In the energy sector, architected and AM-enabled materials are enabling the development of lightweight, high-performance systems for more efficient energy storage, conversion, and transmission.^[20] Custom geometries fabricated by AM technologies optimize components for renewable energy systems, such as wind turbines and solar panels, enhancing performance and reducing costs. In aerospace, architected lattices and multifunctional structures reduce weight, fuel consumption, and improve safety, while in the automotive sector, lightweight architected components contribute to the development of more energy-efficient vehicles.^[12] Despite these successes, challenges remain, including managing multiphysical couplings, scaling up fabrication processes, and rigorously benchmarking architected devices against conventional technologies. Addressing these hurdles is critical for achieving cost-effective, scalable integration into mainstream engineering systems.
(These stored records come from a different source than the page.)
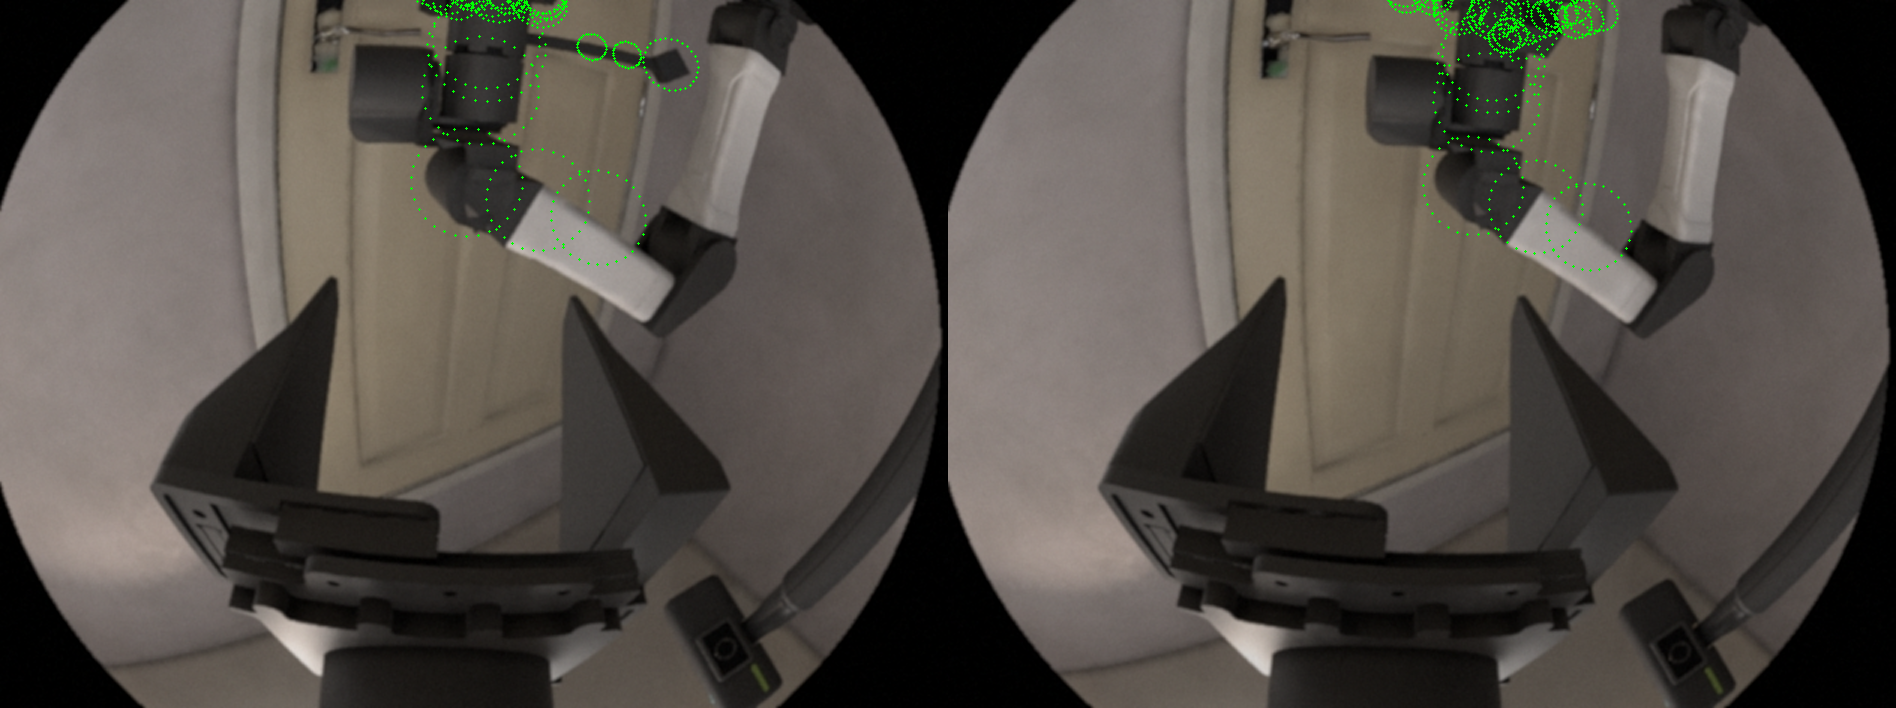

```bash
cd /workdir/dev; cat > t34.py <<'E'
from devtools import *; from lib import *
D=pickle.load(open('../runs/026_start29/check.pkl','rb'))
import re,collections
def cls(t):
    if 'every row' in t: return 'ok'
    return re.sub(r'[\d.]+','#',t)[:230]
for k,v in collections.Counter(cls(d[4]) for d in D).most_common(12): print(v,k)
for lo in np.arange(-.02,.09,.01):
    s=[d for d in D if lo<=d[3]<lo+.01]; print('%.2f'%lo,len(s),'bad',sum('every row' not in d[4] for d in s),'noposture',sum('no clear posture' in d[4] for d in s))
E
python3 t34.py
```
Looking ahead, the transformative potential of AM-enabled architected materials lies not only in their technical superiority but also in their ability to address some of the most pressing challenges of our time—such as energy efficiency, sustainability, and decarbonization. The contributions within this Special Issue demonstrate how, by integrating advanced manufacturing processes with novel material architectures, AM is opening the door to smarter, more sustainable technologies across industries. The ability to design complex lattice structures and hybrid composite systems with tailored properties holds immense promise, paving the way for next-generation solutions in bioengineering, aerospace, automotive, energy, and beyond. As AM continues to evolve, its role in driving innovations for a decarbonized, energy-efficient future becomes increasingly vital. Collectively, these advances affirm that AM, coupled with innovative architected material design strategies, is poised to revolutionize multiple industries. We hope that the contributions featured in this Special Issue inspire continued innovation in the design, fabrication, and deployment of AM-enabled architected materials across multiple sectors. As AM technologies advance and merge with data-driven design and multiscale engineering, the future promises architected materials that are not only stronger and lighter but also smarter and more sustainable.